Norwegian actress (born 1997)

Alisha Ilhaan Bø (born 6 March 1997), known professionally as Alisha Boe, is a Norwegian actress. She is known for playing Jessica Davis in the Netflix drama series 13 Reasons Why, and Conchita Closson in the Apple TV period drama series The Buccaneers.

==Early life==
Boe was born in Oslo, Norway, on 6 March 1997, the daughter of a Norwegian mother from Trondheim and a Somali father. Her parents later divorced and her mother, Vibeke, remarried an American man; Boe moved to Los Angeles with her mother and stepfather at the age of seven. She attended El Camino Real High School, where she got involved with the drama program.

==Career==
Boe made her acting debut in 2008, when she landed a role of a young Lisa Swan in the horror film Amusement. A year later, she appeared in the film He's On My Mind, and in the 2012 horror film Paranormal Activity 4. In 2014, she guest-starred in Modern Family and two episodes of Extant.

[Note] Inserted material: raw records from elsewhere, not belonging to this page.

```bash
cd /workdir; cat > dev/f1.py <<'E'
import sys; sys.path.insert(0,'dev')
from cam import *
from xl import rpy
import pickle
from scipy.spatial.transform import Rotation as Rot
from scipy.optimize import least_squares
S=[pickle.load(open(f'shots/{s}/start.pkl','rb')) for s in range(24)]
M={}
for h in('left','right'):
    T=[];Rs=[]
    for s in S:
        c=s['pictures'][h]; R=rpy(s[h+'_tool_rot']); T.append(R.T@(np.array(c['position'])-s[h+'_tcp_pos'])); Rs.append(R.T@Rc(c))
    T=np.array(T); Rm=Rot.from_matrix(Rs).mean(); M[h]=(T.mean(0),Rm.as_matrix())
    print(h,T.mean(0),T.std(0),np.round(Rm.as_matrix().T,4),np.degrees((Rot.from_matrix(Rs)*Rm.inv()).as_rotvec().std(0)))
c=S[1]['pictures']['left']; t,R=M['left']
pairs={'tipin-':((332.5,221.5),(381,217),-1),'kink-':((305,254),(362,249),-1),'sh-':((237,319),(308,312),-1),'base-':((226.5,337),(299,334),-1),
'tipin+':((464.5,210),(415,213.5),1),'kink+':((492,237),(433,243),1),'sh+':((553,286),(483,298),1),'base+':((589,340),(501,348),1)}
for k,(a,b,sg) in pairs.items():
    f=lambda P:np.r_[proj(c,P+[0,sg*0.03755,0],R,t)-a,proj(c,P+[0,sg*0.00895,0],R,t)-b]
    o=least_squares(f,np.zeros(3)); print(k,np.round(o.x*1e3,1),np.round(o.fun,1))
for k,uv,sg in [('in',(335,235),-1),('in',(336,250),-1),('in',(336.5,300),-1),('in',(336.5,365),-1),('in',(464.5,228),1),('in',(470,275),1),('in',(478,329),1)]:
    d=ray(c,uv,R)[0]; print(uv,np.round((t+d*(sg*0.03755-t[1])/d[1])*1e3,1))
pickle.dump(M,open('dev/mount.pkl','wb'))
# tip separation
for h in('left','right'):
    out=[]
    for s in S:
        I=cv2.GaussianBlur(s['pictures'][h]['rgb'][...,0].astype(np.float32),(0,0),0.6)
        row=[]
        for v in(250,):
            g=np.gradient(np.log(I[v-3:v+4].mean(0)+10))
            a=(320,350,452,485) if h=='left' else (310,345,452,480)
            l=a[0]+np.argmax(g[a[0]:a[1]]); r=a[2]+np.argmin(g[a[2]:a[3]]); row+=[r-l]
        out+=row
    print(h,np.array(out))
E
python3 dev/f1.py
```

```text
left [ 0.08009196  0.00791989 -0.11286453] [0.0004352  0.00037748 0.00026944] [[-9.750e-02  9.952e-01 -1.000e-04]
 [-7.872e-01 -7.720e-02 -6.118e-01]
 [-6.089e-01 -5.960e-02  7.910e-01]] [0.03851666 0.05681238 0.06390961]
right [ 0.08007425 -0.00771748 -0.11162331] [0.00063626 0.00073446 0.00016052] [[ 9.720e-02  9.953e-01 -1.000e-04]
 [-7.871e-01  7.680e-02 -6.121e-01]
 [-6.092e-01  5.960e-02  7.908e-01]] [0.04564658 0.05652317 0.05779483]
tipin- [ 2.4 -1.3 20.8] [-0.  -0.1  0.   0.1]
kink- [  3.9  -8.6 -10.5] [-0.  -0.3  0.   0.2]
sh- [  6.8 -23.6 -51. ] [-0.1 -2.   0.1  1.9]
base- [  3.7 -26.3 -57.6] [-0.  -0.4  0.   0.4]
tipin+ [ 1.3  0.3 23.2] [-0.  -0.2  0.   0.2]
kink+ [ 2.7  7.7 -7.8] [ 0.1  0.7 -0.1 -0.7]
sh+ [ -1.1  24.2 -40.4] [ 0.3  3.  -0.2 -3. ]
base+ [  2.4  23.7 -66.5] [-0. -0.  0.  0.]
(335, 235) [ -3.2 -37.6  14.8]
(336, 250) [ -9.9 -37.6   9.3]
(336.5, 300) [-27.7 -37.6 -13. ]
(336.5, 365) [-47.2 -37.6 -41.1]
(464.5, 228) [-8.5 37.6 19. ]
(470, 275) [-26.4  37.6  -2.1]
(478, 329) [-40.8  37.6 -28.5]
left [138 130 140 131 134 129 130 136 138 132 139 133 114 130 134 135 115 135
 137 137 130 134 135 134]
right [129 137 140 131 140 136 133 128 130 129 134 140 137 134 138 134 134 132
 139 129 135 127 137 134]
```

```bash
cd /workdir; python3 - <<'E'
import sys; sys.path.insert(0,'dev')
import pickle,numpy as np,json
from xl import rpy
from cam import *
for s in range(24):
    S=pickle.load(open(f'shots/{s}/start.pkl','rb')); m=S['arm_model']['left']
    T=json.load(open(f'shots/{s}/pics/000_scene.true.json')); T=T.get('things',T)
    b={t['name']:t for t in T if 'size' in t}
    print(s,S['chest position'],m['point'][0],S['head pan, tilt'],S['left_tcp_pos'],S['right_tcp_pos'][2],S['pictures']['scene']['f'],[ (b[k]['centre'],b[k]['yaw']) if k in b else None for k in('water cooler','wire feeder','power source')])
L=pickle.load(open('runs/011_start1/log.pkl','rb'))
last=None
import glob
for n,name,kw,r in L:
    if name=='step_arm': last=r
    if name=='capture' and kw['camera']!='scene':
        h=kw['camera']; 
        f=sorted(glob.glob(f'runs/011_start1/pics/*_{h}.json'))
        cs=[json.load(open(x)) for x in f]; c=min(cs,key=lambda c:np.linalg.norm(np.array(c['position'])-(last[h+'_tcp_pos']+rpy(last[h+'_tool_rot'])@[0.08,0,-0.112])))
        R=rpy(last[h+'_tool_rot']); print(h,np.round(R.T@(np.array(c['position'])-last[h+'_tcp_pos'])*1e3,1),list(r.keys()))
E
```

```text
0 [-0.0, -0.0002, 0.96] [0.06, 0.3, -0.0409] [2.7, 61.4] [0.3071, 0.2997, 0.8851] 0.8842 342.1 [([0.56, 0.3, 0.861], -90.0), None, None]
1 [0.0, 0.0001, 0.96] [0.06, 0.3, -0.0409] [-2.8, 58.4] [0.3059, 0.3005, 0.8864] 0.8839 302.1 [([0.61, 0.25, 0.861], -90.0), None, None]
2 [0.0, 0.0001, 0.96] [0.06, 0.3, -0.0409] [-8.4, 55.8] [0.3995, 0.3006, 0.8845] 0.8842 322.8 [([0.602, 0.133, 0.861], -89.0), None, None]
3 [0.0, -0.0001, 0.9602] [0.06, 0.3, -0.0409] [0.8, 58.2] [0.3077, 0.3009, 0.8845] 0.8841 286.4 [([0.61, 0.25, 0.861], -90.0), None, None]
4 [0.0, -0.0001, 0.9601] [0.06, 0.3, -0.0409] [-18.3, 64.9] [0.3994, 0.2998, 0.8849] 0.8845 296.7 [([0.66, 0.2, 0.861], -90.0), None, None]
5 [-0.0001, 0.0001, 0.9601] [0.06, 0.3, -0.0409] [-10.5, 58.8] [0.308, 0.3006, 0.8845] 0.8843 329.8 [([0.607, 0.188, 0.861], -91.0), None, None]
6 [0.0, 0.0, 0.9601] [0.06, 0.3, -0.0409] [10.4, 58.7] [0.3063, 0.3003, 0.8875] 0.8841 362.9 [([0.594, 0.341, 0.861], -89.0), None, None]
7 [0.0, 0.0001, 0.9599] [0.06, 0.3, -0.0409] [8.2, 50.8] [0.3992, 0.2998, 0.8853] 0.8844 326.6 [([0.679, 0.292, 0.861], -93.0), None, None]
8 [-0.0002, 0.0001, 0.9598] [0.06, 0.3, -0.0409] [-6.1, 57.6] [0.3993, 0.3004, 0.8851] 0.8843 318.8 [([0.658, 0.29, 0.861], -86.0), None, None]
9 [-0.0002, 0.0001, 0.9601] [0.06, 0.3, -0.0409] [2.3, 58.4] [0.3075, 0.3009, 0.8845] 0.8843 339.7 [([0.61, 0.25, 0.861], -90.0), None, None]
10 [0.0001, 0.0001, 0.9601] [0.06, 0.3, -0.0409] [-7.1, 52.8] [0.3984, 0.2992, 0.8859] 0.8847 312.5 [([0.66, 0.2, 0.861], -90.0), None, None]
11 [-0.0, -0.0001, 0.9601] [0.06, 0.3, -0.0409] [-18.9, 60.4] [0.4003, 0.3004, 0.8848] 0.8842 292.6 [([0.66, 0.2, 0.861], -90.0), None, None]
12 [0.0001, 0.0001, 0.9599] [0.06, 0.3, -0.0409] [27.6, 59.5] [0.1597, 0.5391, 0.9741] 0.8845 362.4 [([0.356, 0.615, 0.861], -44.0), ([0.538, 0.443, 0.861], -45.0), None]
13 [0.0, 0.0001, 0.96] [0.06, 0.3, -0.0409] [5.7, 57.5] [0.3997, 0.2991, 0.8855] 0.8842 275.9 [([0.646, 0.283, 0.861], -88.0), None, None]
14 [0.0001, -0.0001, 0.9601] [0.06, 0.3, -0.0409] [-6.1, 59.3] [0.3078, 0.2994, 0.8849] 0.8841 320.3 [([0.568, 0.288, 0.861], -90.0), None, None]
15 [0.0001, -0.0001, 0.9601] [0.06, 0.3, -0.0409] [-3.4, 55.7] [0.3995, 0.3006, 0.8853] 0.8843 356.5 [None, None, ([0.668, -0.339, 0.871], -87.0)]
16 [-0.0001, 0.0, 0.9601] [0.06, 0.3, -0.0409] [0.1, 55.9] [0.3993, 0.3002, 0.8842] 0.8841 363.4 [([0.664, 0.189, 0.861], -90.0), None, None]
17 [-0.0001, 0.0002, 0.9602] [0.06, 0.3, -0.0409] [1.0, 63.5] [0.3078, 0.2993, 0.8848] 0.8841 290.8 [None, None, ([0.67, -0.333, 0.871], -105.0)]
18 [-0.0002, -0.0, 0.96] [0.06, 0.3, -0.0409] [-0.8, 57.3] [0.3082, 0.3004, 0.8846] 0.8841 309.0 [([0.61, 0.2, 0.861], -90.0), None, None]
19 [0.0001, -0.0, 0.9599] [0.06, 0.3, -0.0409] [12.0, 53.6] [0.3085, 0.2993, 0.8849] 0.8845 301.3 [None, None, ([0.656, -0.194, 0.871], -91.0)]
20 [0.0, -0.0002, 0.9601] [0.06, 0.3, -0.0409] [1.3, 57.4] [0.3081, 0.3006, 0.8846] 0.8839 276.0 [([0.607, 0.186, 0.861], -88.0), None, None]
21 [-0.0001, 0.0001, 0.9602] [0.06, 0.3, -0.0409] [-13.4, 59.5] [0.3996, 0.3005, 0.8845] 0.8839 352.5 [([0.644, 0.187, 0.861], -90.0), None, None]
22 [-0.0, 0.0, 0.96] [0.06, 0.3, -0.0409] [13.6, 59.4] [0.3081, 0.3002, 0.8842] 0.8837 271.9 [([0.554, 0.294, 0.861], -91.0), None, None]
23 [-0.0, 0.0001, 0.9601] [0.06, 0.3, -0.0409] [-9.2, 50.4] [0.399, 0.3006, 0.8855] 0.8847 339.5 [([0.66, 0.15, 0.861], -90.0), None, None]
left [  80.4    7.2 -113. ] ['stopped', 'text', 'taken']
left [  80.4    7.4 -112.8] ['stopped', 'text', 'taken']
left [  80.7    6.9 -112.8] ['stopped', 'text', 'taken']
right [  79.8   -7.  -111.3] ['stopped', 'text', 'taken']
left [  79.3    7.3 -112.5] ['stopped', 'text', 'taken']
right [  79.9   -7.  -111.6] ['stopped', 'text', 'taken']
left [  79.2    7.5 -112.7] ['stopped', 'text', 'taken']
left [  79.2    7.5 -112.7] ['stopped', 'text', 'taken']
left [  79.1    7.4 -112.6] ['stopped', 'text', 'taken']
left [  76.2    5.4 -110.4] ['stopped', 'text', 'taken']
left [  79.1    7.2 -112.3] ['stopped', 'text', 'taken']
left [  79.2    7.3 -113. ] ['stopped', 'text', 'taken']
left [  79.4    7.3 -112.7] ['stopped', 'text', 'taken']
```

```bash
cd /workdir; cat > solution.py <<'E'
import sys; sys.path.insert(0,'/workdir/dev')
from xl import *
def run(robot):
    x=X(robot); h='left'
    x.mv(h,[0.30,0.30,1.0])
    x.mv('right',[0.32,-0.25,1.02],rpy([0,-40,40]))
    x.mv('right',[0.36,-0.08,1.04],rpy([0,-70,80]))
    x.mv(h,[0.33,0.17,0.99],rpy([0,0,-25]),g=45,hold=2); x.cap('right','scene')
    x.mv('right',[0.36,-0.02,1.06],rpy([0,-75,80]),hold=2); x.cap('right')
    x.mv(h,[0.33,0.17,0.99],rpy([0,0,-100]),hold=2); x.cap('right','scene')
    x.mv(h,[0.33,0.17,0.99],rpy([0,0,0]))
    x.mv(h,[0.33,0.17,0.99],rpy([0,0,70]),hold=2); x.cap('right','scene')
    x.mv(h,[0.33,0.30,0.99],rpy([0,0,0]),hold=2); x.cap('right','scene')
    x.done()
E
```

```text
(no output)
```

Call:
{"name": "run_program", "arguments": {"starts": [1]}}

In November 2014, she joined the cast of NBC's soap opera Days of Our Lives in the recurring role of Daphne. From 2017 to 2020, she portrayed the role of Jessica Davis in the Netflix original drama series 13 Reasons Why.

In January 2021, Boe joined the cast of Jesse Eisenberg's feature film directorial debut When You Finish Saving the World.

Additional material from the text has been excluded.